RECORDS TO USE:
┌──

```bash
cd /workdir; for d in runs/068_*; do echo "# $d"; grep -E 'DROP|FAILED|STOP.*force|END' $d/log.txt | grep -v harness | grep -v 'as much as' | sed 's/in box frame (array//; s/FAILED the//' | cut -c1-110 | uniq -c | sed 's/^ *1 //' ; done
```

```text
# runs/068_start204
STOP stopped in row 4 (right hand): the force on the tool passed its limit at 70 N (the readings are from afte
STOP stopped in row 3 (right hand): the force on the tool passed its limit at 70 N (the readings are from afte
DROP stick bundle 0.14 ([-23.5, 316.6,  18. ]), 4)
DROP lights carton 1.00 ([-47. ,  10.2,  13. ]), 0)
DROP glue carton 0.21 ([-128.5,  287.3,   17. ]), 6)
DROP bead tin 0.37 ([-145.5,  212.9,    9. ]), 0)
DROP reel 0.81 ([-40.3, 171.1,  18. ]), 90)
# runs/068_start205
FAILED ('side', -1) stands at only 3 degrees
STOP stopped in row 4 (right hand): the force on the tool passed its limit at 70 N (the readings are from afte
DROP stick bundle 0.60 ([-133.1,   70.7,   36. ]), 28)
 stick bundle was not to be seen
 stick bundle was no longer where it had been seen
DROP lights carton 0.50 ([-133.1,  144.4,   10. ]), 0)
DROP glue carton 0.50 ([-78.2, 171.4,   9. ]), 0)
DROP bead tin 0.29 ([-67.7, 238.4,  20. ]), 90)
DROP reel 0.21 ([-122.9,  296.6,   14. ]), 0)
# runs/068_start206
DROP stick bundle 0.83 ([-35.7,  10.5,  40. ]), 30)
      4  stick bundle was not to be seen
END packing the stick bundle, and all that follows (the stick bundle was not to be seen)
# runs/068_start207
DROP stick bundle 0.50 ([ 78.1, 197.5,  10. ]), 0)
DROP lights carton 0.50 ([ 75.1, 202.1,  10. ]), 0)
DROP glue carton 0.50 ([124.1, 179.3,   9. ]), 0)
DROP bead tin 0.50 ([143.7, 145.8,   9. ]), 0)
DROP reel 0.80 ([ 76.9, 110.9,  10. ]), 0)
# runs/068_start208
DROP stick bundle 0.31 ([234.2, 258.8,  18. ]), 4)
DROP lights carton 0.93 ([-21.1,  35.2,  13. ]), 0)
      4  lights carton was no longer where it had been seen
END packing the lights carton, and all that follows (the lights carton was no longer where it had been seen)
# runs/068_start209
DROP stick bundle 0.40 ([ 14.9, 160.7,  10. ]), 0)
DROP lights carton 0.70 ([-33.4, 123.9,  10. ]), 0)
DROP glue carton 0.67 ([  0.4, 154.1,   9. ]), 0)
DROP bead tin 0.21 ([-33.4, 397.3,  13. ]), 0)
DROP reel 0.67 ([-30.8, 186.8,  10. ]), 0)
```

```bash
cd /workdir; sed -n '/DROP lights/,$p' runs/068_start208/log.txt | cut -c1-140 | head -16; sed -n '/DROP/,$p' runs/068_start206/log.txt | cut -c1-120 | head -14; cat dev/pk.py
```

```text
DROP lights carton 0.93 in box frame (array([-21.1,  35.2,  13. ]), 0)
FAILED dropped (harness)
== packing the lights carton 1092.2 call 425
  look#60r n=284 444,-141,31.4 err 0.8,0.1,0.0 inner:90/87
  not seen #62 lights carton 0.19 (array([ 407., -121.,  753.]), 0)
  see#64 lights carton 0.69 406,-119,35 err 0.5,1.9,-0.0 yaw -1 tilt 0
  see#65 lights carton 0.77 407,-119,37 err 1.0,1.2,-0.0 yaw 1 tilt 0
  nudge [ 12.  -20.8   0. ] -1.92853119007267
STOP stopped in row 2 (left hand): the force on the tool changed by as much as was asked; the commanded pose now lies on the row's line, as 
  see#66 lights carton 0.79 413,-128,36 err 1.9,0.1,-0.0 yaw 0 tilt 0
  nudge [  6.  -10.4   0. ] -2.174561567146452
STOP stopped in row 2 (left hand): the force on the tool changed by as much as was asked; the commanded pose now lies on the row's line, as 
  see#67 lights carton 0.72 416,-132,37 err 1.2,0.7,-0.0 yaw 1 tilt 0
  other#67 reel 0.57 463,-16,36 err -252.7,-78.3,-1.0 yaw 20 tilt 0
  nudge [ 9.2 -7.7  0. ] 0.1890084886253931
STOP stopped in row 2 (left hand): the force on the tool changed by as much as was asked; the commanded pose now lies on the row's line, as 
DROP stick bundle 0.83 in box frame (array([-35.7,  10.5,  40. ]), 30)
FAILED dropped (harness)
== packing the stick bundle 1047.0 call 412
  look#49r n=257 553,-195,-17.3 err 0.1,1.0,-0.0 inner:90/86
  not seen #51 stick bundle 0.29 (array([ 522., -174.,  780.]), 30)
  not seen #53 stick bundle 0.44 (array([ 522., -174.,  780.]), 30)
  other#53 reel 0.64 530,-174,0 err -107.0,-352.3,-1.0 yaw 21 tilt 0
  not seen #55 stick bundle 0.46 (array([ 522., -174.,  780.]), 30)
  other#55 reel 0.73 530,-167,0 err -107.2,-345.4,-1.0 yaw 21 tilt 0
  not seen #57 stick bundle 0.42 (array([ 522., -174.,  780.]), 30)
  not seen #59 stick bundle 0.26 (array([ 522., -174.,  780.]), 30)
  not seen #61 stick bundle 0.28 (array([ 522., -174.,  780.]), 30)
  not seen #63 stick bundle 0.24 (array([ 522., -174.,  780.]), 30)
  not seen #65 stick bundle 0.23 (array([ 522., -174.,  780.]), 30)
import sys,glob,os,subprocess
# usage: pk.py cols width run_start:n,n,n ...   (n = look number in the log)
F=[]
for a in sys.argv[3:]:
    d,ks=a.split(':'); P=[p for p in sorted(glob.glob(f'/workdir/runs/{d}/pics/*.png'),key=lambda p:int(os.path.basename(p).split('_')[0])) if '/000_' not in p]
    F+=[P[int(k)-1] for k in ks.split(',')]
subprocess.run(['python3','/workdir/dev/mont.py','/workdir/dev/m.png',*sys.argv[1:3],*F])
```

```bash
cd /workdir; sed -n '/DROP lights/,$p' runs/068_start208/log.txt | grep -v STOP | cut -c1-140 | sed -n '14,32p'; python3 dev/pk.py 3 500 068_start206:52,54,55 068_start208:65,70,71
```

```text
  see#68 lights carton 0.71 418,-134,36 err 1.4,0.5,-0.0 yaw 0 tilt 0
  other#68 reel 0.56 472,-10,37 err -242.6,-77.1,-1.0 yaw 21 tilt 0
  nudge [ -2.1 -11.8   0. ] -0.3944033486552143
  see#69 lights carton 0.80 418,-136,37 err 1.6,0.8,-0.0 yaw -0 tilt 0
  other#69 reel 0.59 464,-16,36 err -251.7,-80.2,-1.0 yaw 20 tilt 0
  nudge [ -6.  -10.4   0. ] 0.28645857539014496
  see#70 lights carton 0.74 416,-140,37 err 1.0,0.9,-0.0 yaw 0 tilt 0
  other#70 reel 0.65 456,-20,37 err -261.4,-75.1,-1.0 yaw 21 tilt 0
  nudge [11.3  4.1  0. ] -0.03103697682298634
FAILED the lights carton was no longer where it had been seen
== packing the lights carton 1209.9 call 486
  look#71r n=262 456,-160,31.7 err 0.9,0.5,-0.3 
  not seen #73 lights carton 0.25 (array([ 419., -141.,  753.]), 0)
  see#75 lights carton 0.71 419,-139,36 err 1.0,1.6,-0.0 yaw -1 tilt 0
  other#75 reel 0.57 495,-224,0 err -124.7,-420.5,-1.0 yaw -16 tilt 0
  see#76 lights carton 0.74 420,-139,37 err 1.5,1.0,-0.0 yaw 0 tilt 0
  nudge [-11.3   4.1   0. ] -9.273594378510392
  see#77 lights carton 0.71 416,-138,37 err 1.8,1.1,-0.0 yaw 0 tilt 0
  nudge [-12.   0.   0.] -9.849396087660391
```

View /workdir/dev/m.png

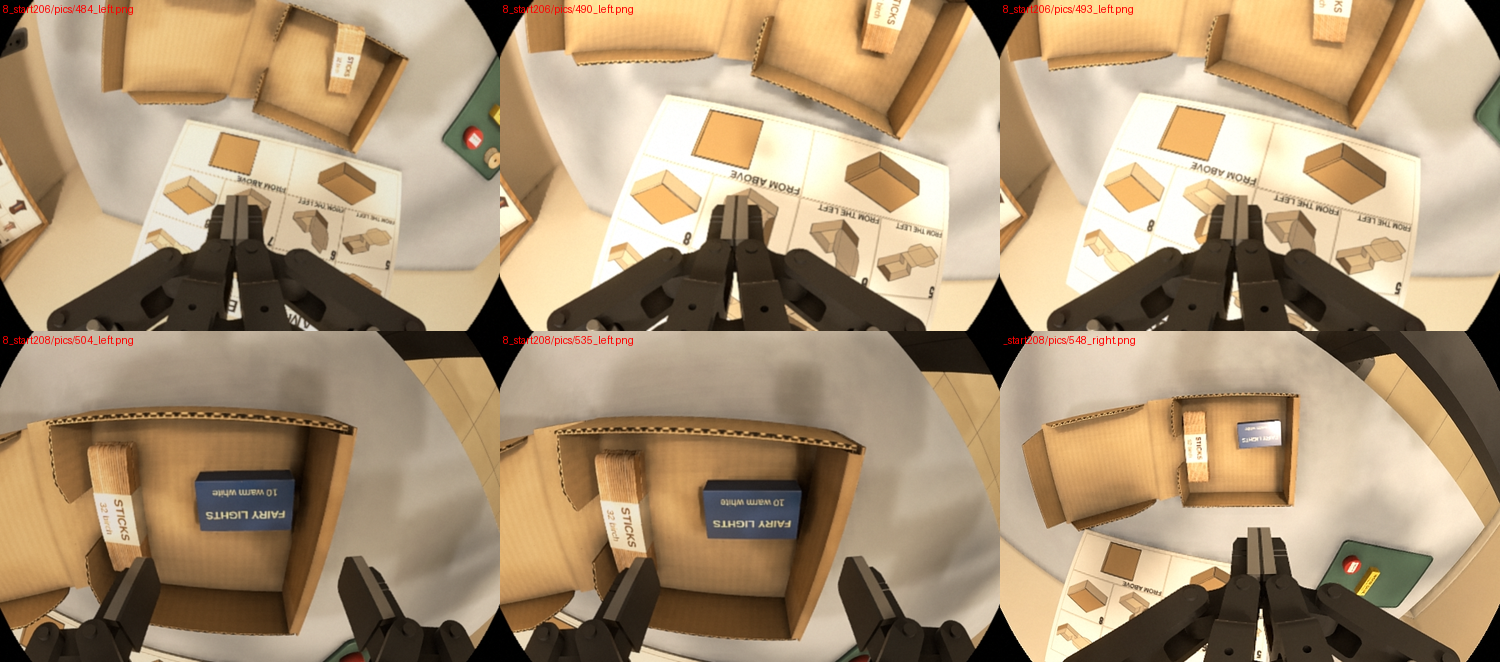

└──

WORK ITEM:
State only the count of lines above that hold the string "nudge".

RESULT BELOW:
8